Pekan lalu, Minggu (25/11) BIC kerja bareng dengan JB Squad Award menggelar lomba skala regional. Hasilnya sangat memuaskan. Sekitar 1.023 peserta melebur dilomba perdana regional BIC ini. Lomba yang langsung dipantau H. Lukman ini berjalan mulus. Tanda ada sedikitpun kendala, terutama dikelas penialain yang menggunakan aplikasi. “Alhamdulilah, pecinta LB Bogor sangat senang dengan adanya penialaian lewat aplikasi ini. Mudah-mudahan saja kedepannya, BIC makin diminati kalangan pecinta LB ditanah air,” ujarnya.
Kesuksesan lomba BIC JB Squad Award yang menerapkan system aplikasi ini menjadi modal berharga bagi organisasi termuda ocehan ini untuk mengembangkan sayapnya ke pelbagai pelosok tanah air. Apalagi banyak daerah yang meminta mengadakalan latihan-latihan menggunakan system aplikasi BIC. “Sementara kami focus dulu di Bogor. Sambil melatih orang IT untuk memegang kendali didaerah. Kalau sudah ada orang, baru kita readykan,” ujar lelaki berkacamata ini.

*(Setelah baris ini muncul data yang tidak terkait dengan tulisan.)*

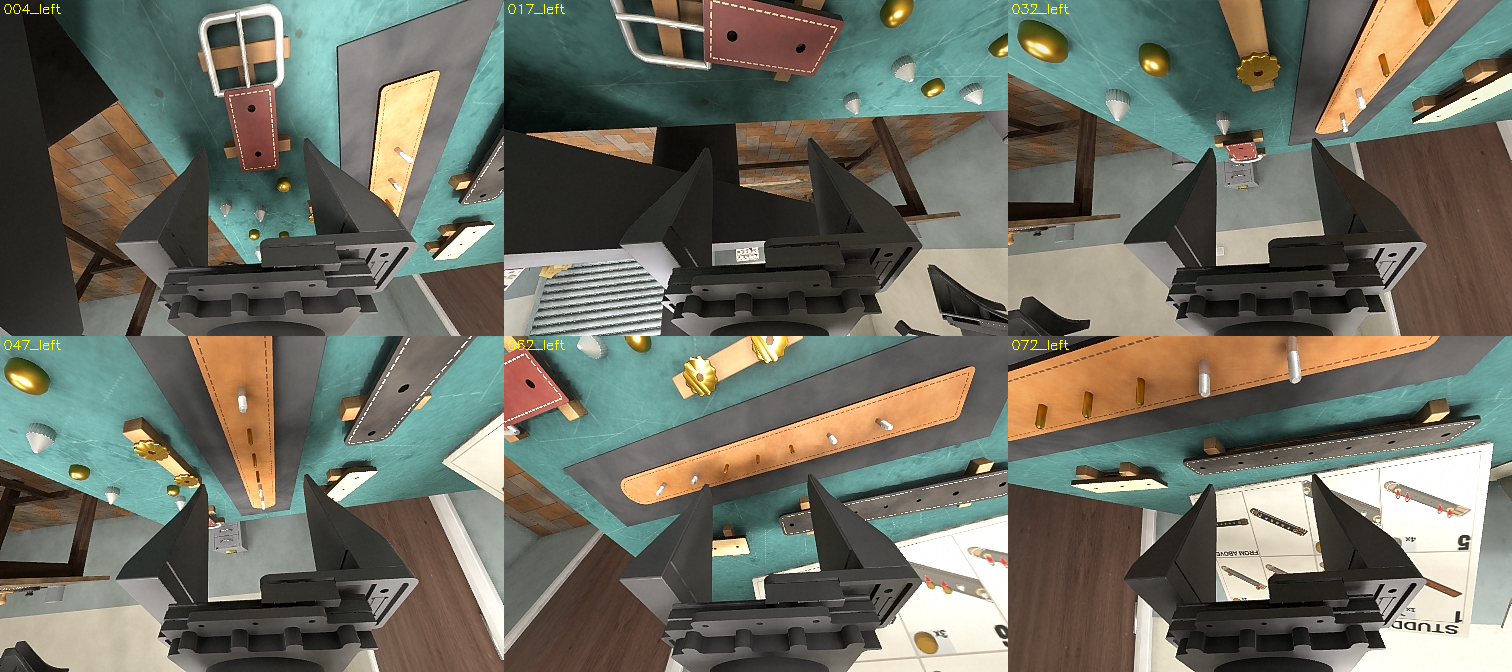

Lomba yang mengantangkan 22 kelas semua losgantangan ini dihadiri semua kicauamania dari semua kalangan. Tidak hanya kelas LB yang penuh, namun dikelas lainpun seperti dikelas Muraybatu, cucak hijau dan anis merah juga penuh. Dikelas Muraybatu, Killer milik Dian SRG Sumber Raya SF hampir menciptakan hatrick. Killer menyapu dua kelas dengan sempurna. Ia naik podium menyisihkan kurang lebih 70 gantangan setiap kelasnya. Sayangnya dikela ketiga, Killer harus puas berada diurutan kedua. Boleh dibilang, dilomba ini Killer menjadi bintangnya di kelas MB.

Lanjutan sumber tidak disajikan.